For years, changing our network meant the same ritual. Open a terminal, SSH into one MikroTik router, paste in a firewall rule, jump to the next device, paste again, and quietly hope I hadn't fat-fingered a semicolon somewhere along the way. On a good day it took two hours. This is the story of how MikroTik, Terraform, network as code, and the goal of zero SSH typos turned that ritual into a twenty-minute pull request.

The SSH-and-pray era

Picture forty routers configured entirely by hand. You copy-paste a rule from one box to the next, tweak an IP here, a comment there, and tell yourself the semicolons are fine. There is no version control. No rollback. No audit trail. Just a terminal window and whatever you can remember.

The failure mode was always the same. Something breaks at 11 PM, and now you are trying to recall which rule you touched three hours ago, on which router, and whether the fix you applied to device twelve ever made it to device thirteen. If a change took down the network, "roll back" meant retyping the old config from memory. That is not engineering. That is gambling.

And the knowledge lived nowhere. When the one person who understood the NAT layout went on vacation, the network went with them.

Why network gear gets left behind

Servers got Infrastructure as Code years ago. We version app configs, we template Kubernetes, we review Terraform for cloud resources in pull requests. But network devices somehow stayed stuck in the SSH-and-pray world, treated as special hand-fed pets that only the senior engineer was allowed to touch.

The thing is, RouterOS has an API. If a device has an API, it can be automated. There was never a good reason to keep the routers out of Git. There was only habit.

The setup: Terraform talks to RouterOS

So I replaced the whole ritual with a Terraform provider that talks directly to the MikroTik RouterOS API. Firewall rules, NAT, DHCP, VLANs, all of it defined in HCL and living in a repository like any other piece of infrastructure.
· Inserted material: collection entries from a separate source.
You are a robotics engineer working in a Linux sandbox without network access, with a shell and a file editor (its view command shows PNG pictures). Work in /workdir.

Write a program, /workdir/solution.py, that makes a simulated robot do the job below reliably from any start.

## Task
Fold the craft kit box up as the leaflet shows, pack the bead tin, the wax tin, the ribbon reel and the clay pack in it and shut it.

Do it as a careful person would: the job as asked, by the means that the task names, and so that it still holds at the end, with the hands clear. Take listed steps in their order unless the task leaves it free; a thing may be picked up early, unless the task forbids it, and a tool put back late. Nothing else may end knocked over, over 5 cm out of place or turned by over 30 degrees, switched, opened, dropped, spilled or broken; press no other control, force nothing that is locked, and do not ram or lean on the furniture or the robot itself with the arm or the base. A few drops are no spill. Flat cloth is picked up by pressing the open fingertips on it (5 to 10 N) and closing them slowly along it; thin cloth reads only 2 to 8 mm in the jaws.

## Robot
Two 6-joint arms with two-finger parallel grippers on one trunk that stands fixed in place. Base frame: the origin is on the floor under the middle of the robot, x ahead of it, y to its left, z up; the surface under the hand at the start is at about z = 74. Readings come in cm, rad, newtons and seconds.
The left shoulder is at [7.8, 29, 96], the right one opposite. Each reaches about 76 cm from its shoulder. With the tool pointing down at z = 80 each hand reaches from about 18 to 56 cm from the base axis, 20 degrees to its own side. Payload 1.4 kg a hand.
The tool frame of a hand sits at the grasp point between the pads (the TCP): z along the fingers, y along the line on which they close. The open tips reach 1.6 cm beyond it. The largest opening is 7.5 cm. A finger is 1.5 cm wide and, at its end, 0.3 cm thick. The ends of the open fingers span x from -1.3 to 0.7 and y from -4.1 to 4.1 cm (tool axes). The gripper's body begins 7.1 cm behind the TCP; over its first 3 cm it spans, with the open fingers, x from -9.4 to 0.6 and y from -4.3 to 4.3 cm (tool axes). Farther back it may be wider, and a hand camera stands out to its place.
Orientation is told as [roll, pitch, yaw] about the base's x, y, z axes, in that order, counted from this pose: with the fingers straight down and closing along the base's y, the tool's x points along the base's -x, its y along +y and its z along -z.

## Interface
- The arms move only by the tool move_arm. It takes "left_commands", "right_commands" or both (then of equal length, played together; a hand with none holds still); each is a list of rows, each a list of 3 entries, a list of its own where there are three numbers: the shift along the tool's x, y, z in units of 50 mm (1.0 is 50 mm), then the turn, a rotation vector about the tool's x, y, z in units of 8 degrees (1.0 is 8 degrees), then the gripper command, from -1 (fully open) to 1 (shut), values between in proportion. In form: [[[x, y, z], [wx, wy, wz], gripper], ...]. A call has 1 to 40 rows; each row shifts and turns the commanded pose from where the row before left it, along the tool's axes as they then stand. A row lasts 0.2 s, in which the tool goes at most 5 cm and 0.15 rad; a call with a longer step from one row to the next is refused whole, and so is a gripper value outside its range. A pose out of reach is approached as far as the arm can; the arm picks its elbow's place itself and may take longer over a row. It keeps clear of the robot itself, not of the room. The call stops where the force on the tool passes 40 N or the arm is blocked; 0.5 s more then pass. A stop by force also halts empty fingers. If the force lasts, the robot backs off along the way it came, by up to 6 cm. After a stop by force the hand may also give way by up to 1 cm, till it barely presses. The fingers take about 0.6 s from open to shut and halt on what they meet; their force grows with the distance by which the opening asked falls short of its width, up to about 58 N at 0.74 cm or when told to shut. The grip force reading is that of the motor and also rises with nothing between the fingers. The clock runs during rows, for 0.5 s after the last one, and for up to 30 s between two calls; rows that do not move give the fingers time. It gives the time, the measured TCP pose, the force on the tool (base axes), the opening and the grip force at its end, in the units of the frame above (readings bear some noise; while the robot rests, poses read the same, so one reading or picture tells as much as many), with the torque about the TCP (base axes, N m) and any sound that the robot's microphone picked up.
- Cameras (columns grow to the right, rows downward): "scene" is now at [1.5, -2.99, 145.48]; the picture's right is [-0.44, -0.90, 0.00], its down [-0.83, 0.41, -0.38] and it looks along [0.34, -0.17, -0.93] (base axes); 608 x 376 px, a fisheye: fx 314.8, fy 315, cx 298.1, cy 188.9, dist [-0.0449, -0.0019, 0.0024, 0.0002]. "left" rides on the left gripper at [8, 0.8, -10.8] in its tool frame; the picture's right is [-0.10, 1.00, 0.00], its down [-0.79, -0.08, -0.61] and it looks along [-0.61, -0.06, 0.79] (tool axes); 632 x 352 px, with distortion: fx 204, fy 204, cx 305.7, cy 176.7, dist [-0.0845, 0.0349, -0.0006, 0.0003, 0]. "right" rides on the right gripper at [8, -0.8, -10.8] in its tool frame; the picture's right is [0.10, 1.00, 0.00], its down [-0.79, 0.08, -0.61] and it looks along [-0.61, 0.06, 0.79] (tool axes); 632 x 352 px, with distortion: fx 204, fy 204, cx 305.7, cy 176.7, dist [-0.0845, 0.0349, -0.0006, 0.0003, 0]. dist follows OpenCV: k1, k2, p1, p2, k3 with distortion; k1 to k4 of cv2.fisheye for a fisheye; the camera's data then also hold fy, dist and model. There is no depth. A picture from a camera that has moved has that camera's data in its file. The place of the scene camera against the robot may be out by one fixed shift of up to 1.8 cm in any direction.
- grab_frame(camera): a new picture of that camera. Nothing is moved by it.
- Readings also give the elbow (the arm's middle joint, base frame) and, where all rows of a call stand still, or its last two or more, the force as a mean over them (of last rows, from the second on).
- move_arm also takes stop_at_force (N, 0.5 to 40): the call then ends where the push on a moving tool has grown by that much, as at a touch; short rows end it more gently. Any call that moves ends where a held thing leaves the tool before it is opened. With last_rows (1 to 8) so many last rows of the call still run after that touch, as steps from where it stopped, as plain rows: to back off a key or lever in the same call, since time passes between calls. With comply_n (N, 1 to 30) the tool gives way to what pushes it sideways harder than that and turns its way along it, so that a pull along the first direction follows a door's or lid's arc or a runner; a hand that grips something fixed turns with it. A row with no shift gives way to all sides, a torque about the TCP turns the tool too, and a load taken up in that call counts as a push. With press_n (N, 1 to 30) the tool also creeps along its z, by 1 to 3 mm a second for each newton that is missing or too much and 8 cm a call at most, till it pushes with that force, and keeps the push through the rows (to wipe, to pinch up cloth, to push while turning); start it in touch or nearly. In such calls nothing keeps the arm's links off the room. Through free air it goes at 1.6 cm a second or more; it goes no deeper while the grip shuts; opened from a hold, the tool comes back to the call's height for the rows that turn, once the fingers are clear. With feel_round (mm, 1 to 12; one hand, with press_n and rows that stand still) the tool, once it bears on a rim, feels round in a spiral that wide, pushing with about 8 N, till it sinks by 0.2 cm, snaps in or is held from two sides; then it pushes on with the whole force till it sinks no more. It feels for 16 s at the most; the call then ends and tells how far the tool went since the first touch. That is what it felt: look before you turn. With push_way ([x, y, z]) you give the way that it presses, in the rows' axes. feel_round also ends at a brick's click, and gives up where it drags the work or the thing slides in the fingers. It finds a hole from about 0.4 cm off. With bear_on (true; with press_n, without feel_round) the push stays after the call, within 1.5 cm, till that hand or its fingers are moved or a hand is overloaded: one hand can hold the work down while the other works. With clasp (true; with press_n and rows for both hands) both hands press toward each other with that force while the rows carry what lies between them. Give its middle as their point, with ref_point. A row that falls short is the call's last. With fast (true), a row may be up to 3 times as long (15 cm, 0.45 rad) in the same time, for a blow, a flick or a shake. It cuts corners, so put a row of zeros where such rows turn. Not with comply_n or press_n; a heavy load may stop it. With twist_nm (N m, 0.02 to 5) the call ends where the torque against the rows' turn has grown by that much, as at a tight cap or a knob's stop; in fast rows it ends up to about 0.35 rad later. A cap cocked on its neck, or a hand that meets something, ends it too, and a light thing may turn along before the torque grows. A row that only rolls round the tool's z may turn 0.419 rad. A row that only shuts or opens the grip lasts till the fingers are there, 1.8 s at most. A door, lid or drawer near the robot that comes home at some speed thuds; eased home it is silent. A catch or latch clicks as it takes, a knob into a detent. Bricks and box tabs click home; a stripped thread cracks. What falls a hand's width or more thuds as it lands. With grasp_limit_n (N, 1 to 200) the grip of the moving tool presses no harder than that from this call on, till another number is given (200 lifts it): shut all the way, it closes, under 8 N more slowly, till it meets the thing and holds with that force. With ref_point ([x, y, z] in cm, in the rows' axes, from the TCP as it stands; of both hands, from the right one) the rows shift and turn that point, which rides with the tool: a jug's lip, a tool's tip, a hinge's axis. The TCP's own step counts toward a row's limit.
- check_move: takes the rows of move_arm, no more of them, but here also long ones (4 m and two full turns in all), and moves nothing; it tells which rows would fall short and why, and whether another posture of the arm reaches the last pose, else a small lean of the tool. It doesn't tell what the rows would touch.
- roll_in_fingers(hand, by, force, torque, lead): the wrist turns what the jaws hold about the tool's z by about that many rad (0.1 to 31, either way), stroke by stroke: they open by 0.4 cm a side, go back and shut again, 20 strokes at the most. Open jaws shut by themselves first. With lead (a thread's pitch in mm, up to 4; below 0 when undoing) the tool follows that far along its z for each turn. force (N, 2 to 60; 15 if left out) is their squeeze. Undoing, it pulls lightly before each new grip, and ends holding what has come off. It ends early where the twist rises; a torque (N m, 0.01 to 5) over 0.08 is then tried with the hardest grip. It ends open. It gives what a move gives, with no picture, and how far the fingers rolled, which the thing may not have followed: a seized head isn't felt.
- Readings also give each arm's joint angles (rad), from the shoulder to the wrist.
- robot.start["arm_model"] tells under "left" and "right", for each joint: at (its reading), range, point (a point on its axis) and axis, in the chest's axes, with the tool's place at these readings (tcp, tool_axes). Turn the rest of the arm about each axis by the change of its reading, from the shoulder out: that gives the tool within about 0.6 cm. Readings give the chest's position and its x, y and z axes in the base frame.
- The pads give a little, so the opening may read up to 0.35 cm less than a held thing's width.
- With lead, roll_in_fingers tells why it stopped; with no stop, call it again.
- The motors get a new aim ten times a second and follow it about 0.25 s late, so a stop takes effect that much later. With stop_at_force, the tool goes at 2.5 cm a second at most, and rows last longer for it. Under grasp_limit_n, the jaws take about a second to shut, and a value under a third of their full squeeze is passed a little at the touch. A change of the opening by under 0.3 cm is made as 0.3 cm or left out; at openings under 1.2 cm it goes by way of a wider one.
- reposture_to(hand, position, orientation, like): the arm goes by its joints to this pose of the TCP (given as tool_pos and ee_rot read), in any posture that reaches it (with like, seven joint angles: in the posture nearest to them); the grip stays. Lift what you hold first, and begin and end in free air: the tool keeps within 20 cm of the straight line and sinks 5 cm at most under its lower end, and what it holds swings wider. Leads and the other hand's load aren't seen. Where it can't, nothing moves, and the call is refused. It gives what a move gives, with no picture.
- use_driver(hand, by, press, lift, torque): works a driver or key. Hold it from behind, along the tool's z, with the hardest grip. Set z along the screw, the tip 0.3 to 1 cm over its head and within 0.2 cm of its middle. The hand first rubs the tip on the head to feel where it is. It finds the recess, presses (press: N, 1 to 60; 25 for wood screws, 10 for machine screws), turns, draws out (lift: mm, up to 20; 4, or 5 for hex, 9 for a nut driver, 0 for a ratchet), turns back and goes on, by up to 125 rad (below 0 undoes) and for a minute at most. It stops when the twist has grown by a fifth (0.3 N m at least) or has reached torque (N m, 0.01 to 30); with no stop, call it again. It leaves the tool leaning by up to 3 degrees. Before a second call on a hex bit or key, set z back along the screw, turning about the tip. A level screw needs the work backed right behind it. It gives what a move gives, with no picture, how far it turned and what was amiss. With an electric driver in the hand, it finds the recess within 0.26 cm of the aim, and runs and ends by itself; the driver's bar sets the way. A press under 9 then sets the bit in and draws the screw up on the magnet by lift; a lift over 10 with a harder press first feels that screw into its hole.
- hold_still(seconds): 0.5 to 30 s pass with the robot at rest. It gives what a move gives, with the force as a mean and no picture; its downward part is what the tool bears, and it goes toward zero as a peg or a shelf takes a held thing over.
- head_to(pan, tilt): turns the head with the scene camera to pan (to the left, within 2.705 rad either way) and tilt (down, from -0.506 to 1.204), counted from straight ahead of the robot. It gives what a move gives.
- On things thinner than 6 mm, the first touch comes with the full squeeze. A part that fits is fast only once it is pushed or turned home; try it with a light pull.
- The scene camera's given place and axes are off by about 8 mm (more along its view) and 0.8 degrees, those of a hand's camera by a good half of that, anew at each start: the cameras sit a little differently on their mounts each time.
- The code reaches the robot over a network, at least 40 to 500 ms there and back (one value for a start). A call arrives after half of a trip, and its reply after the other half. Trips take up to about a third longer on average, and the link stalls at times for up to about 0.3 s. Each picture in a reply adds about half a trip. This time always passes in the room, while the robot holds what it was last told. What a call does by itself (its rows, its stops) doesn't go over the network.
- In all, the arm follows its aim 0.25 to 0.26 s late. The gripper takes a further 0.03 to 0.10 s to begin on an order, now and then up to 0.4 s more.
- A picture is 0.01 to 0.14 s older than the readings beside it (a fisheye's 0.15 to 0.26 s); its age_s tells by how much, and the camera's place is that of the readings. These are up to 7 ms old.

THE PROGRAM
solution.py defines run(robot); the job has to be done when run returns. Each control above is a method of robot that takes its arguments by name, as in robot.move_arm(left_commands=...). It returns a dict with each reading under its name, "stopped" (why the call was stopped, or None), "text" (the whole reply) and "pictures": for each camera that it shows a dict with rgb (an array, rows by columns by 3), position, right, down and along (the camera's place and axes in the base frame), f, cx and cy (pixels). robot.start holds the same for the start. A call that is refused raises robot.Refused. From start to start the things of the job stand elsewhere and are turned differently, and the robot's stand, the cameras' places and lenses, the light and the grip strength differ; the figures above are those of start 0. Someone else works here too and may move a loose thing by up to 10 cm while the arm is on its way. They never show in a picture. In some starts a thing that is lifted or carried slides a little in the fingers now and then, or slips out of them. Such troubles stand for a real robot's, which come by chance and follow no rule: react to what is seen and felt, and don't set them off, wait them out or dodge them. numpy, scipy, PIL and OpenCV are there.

A few Python scripts handle the parts Terraform is awkward at: bulk operations across dozens of routers, and a validation layer that runs before anything is applied. That validation is the quiet hero. It catches the malformed rule, the overlapping subnet, the typo, before any of them ever reach a live device.

And every change goes through a pull request. Someone reads the diff. Someone approves it. The network only feels a change after a human has looked at it, not during a 2 AM copy-paste marathon.

What actually changed

The before-and-after was not subtle.

  • Time per change: from 2-3 hours down to 15-20 minutes.
  • Rollback: from "retype it from memory" to a single git revert.
  • Errors: validation catches them before apply, instead of production catching them for you.
  • Audit trail: full history for every change, on every router, every time. git blame works on network configs too.
  • Onboarding: a new engineer can read the HCL on day one and understand the entire topology, instead of spelunking through SSH history and asking "who changed the NAT rules last Thursday?"

That last one matters more than the time savings. The network stopped being tribal knowledge and became something you could actually read.

Boring is the goal

Here is the part that surprised me. Network operations went from stressful to boring. No more late-night adrenaline, no more praying over semicolons, no more archaeology to figure out what changed. Just a diff, a review, an apply.

And in networking, boring is exactly what you want. Boring means predictable. Predictable means the thing your entire company runs on does not surprise you at midnight.

If it isn't in Git, it doesn't exist

MikroTik, Cisco, Juniper, the vendor barely matters. The principle is identical: define it in code, version it, review it, apply it safely. Config that lives in one person's head dies the moment that person goes on vacation. Config that lives in Git is boring, versioned, and recoverable in minutes.

So the only real question is the one I keep asking other engineers: is your network config in Git, or in someone's head?